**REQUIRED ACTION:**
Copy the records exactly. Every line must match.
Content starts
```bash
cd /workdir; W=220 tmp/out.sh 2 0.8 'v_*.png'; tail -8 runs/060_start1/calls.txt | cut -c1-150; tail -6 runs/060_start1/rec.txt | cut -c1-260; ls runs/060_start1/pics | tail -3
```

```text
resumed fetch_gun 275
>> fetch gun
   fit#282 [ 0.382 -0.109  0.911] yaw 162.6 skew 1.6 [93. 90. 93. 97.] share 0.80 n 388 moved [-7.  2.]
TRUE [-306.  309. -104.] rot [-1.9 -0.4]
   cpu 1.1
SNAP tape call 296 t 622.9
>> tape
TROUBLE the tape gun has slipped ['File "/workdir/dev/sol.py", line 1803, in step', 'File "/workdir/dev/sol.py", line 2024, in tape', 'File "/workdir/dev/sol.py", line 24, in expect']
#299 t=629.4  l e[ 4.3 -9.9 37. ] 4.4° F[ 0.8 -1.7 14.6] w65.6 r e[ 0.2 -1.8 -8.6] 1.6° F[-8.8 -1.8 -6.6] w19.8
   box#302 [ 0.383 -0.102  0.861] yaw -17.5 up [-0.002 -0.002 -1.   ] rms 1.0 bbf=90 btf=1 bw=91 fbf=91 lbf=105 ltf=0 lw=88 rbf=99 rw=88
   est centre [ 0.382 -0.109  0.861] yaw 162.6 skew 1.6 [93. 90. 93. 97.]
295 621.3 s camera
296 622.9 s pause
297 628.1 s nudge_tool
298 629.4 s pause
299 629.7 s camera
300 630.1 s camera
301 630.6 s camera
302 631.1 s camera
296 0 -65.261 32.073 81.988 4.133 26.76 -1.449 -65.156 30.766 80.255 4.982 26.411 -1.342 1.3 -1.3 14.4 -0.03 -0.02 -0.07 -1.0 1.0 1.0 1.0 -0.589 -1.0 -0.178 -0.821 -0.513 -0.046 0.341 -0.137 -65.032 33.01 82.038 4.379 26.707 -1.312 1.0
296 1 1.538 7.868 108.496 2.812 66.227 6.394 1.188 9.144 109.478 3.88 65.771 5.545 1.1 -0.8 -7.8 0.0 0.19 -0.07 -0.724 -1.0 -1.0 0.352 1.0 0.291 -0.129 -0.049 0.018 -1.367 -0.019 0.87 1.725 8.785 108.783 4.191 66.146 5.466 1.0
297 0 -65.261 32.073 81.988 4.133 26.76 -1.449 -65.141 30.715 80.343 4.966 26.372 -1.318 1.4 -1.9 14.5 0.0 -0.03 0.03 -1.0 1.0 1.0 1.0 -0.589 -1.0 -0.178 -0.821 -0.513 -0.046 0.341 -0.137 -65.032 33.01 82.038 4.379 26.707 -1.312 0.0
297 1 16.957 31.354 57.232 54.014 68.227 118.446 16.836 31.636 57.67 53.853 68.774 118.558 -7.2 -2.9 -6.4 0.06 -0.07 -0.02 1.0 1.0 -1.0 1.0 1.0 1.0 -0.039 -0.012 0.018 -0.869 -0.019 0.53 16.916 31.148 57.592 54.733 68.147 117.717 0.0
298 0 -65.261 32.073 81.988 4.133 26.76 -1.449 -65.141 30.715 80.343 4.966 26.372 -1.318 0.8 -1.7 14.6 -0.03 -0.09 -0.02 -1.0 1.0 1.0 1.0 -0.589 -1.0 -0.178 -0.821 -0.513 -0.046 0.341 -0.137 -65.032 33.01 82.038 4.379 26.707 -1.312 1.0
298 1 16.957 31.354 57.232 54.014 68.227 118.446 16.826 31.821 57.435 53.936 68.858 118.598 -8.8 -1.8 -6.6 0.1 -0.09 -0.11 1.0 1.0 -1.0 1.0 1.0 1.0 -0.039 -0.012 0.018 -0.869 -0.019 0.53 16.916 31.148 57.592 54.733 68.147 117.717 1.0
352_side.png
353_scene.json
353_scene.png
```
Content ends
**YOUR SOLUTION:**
```bash
cd /workdir; W=220 tmp/out.sh 2 0.8 'v_*.png'; tail -8 runs/060_start1/calls.txt | cut -c1-150; tail -6 runs/060_start1/rec.txt | cut -c1-260; ls runs/060_start1/pics | tail -3
```

```text
resumed fetch_gun 275
>> fetch gun
   fit#282 [ 0.382 -0.109  0.911] yaw 162.6 skew 1.6 [93. 90. 93. 97.] share 0.80 n 388 moved [-7.  2.]
TRUE [-306.  309. -104.] rot [-1.9 -0.4]
   cpu 1.1
SNAP tape call 296 t 622.9
>> tape
TROUBLE the tape gun has slipped ['File "/workdir/dev/sol.py", line 1803, in step', 'File "/workdir/dev/sol.py", line 2024, in tape', 'File "/workdir/dev/sol.py", line 24, in expect']
#299 t=629.4  l e[ 4.3 -9.9 37. ] 4.4° F[ 0.8 -1.7 14.6] w65.6 r e[ 0.2 -1.8 -8.6] 1.6° F[-8.8 -1.8 -6.6] w19.8
   box#302 [ 0.383 -0.102  0.861] yaw -17.5 up [-0.002 -0.002 -1.   ] rms 1.0 bbf=90 btf=1 bw=91 fbf=91 lbf=105 ltf=0 lw=88 rbf=99 rw=88
   est centre [ 0.382 -0.109  0.861] yaw 162.6 skew 1.6 [93. 90. 93. 97.]
295 621.3 s camera
296 622.9 s pause
297 628.1 s nudge_tool
298 629.4 s pause
299 629.7 s camera
300 630.1 s camera
301 630.6 s camera
302 631.1 s camera
296 0 -65.261 32.073 81.988 4.133 26.76 -1.449 -65.156 30.766 80.255 4.982 26.411 -1.342 1.3 -1.3 14.4 -0.03 -0.02 -0.07 -1.0 1.0 1.0 1.0 -0.589 -1.0 -0.178 -0.821 -0.513 -0.046 0.341 -0.137 -65.032 33.01 82.038 4.379 26.707 -1.312 1.0
296 1 1.538 7.868 108.496 2.812 66.227 6.394 1.188 9.144 109.478 3.88 65.771 5.545 1.1 -0.8 -7.8 0.0 0.19 -0.07 -0.724 -1.0 -1.0 0.352 1.0 0.291 -0.129 -0.049 0.018 -1.367 -0.019 0.87 1.725 8.785 108.783 4.191 66.146 5.466 1.0
297 0 -65.261 32.073 81.988 4.133 26.76 -1.449 -65.141 30.715 80.343 4.966 26.372 -1.318 1.4 -1.9 14.5 0.0 -0.03 0.03 -1.0 1.0 1.0 1.0 -0.589 -1.0 -0.178 -0.821 -0.513 -0.046 0.341 -0.137 -65.032 33.01 82.038 4.379 26.707 -1.312 0.0
297 1 16.957 31.354 57.232 54.014 68.227 118.446 16.836 31.636 57.67 53.853 68.774 118.558 -7.2 -2.9 -6.4 0.06 -0.07 -0.02 1.0 1.0 -1.0 1.0 1.0 1.0 -0.039 -0.012 0.018 -0.869 -0.019 0.53 16.916 31.148 57.592 54.733 68.147 117.717 0.0
298 0 -65.261 32.073 81.988 4.133 26.76 -1.449 -65.141 30.715 80.343 4.966 26.372 -1.318 0.8 -1.7 14.6 -0.03 -0.09 -0.02 -1.0 1.0 1.0 1.0 -0.589 -1.0 -0.178 -0.821 -0.513 -0.046 0.341 -0.137 -65.032 33.01 82.038 4.379 26.707 -1.312 1.0
298 1 16.957 31.354 57.232 54.014 68.227 118.446 16.826 31.821 57.435 53.936 68.858 118.598 -8.8 -1.8 -6.6 0.1 -0.09 -0.11 1.0 1.0 -1.0 1.0 1.0 1.0 -0.039 -0.012 0.018 -0.869 -0.019 0.53 16.916 31.148 57.592 54.733 68.147 117.717 1.0
352_side.png
353_scene.json
353_scene.png
```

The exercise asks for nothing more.